Maybe this is it. Maybe she’s getting her wish, and this won’t really be a conversation at all, just a few unbearable minutes to endure on sunlit vinyl. But of course most of their conversations are made up of not-talking.
She takes her napkin and wipes up the water under her glass with one distinct swipe. The check will come. She will throw the money down, for once. He won’t fight her on it. They will continue to not-have this conversation in the car, in the small uncomfortable chairs at the gate. Mulder will doze, in and out, in the window seat to her right. She will catch sight of a tarot deck as the stranger to her left rifles through their carryon for a stick of gum, and her whole chest will ache. They will both continue to see their unspoken sisters. One day he might really see his. The plane will land. They will not-talk on the way to their cars. Finally the sun will set.

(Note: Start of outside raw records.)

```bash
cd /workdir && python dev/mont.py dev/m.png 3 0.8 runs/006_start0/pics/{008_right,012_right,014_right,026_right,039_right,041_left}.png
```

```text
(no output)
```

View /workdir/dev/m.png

For now, she clenches the wet napkin in her palm and looks at Mulder long enough so she won’t hate him, for the way he looks at her and talks to her and doesn’t-talk to her when she doesn’t-ask. She looks at him so she won’t, at least for now, be able to see anything or anyone else. He gives her that dog-eared smile. He ghosts his fingers over hers and unravels the napkin from her fist, gently. His hand not-touching her still-damp palm. It feels like velvet.